Phase absorption increases monotonically across simulation cycles, indicating stable convergence under iterative phase evolution.
The system exhibits ordered convergence rather than stochastic oscillation, supporting deterministic phase behavior under repeated local execution.
Repeated phase sweeps produce low final dispersion across independent runs.

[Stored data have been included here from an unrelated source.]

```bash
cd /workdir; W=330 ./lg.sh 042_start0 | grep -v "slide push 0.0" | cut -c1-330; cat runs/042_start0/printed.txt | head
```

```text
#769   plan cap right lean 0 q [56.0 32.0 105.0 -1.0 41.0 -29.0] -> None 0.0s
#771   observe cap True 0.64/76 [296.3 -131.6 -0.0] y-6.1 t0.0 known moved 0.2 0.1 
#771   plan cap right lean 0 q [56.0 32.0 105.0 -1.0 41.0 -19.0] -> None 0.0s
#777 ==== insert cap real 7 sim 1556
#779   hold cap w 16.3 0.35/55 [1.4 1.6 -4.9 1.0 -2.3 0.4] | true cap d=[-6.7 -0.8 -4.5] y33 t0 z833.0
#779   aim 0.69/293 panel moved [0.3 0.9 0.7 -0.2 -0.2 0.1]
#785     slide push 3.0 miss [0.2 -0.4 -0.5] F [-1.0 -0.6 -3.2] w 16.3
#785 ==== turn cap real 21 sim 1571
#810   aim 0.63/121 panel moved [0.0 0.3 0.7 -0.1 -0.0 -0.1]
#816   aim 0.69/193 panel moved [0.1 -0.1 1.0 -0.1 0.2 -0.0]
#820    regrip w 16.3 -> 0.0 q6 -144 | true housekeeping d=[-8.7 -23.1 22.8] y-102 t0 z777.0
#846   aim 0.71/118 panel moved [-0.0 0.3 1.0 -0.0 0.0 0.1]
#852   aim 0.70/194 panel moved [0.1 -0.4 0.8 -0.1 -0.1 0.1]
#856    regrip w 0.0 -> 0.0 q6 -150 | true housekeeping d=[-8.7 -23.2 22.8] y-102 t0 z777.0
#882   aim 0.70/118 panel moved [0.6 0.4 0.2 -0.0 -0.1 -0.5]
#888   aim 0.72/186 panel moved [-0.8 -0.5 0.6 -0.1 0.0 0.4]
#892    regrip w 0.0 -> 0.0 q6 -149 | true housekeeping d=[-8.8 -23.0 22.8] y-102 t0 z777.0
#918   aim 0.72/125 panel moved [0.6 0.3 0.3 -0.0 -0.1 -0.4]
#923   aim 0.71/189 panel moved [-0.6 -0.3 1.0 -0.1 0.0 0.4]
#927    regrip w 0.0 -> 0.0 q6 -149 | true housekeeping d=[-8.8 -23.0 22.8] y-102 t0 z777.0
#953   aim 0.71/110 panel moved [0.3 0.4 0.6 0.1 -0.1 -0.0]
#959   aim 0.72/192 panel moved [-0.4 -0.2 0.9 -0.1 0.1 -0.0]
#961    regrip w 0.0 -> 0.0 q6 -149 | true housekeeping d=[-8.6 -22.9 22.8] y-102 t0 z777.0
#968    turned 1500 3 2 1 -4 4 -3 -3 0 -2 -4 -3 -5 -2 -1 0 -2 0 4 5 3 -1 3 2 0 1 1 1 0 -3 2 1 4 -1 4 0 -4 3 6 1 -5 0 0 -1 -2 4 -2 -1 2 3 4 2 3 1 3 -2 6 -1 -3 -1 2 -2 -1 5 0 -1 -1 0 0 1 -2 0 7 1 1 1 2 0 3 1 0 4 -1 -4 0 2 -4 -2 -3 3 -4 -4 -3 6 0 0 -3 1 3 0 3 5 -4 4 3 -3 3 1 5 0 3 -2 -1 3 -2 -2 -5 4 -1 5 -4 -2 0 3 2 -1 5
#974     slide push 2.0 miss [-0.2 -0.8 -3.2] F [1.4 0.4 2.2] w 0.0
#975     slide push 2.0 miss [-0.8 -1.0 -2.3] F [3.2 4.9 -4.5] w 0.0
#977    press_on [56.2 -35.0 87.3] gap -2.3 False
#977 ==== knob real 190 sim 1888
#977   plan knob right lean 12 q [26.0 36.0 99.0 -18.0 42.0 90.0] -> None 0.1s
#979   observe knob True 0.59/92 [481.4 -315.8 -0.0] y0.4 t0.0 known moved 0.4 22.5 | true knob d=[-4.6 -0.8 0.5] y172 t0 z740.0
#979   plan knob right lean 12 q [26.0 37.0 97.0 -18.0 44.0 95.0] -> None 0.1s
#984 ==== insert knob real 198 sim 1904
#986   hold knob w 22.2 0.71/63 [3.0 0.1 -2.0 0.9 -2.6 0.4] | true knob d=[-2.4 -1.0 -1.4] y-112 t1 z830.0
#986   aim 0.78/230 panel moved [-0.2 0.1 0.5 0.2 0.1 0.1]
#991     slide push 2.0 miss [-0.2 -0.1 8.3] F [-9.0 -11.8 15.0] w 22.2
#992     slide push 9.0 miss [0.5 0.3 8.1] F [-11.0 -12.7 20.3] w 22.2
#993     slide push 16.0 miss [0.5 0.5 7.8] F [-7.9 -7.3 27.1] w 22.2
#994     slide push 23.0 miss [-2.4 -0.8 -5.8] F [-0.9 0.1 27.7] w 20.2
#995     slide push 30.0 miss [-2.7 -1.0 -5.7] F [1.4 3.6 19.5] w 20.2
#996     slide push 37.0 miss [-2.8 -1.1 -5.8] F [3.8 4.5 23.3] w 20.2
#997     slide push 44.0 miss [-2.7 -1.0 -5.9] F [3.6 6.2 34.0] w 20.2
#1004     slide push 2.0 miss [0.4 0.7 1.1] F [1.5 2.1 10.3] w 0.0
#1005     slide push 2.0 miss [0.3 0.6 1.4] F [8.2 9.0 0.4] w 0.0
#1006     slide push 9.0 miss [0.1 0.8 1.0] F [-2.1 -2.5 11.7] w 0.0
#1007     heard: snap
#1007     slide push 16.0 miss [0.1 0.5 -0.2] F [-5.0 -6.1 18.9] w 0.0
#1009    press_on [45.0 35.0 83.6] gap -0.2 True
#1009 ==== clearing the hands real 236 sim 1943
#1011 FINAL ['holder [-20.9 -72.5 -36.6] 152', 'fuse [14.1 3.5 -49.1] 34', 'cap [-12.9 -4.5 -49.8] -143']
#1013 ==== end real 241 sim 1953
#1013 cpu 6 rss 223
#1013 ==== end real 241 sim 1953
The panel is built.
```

Low sweep variance indicates that phase response is stable across perturbation runs and does not depend on isolated favorable initial conditions.
| Test | Result |
|---|---|
| Structural Δ separation | Stable |
| Phase convergence | Monotonic |
| Sweep robustness | High |
| Regime reproducibility | Stable |
| Local deterministic execution | Confirmed |
Phidynamics is an experimental computational biophysics framework.
It is intended for:
- structural modeling
- geometric comparison
- computational hypothesis generation
- exploratory biophysical analysis
It is not intended for:
- medical diagnosis
- clinical interpretation
- treatment decisions
- biomedical intervention
Current outputs should be interpreted as geometric observables, not direct biological causality.
Phidynamics investigates whether normalized torsion-derived geometry can act as a stable observable for distinguishing structural regimes in biological systems.
Instead of modeling biomolecular organization as a purely statistical or inferential problem, Phidynamics treats structure as constrained geometric response under torsional organization.
Its working hypothesis is that normalized geometric observables can reproducibly separate:
- globular protein regimes
- canonical B-DNA regimes
- relaxed low-tension conformations
This is currently treated as a computational biophysics hypothesis, not an established physical law.
The strongest current result is not the claim of a new physical law.
The strongest result is that Phidynamics produces a normalized torsion-derived observable that appears to separate structural regimes reproducibly under local execution.
Observed Δ ranges currently show stable separation between:
| Structural Class | Observed Δ Range |
|---|---|
| Globular proteins | ~0.04 – 0.09 |
| Relaxed DNA-like states | ~0.04 |
| Canonical B-DNA | ~0.17 – 0.18 |
This suggests Δ may function as a reproducible descriptor of structural regime under normalized geometric comparison.
That is the current central result of the framework.
Phidynamics does not attempt to compete with molecular dynamics by brute force.
Its contribution is different:
it proposes that low-cost geometric observables may capture biologically relevant structural regimes without requiring high-complexity simulation stacks.
This makes the framework:
- inspectable
- reproducible
- portable
- computationally cheap
- scientifically falsifiable
Current status: MVP stable baseline
Phidynamics is now:
- versioned
- reproducible
- locally executable
- structurally testable
- baseline-stable
Current baseline commit:
4ce778a
MVP estable: pipeline estructural + fase + diagnostico integrado
- Procrustes alignment baseline
- RMSD vs Δ benchmark
- batch multi-PDB CLI
- JSON export pipeline
- unit tests for Δ stability
- CI reproducibility validation
- A-DNA / Z-DNA extension
- harmonic parameter sweeps
- publishable validation report
- statistical significance analysis
Phidynamics uses a dual-license model.
All executable source code is released under:
GNU Affero General Public License v3.0 (AGPL-3.0)
This includes:
- source code
- execution scripts
- validation
- visualization
- reproducible tooling
Conceptual formulation, theoretical interpretation, and methodological framework are released under:
CC BY-NC-ND 4.0
This includes:
- theoretical framing
- conceptual methodology
- nomenclature
- explanatory formalism
- interpretive framework
The code is open for audit and extension. The conceptual framework is open for study and citation.
@software{phidynamics2026,
author = {Farias, Fabian Dario},
title = {Phidynamics: Local-first Computational Biophysics for Reproducible Structural Analysis},
year = {2026},
url = {https://github.com/vector1109/Phidynamics}
}Fabián Darío Farías fabianista / Vector Torsion SRL
Phidynamics does not claim consensus. It claims reproducibility.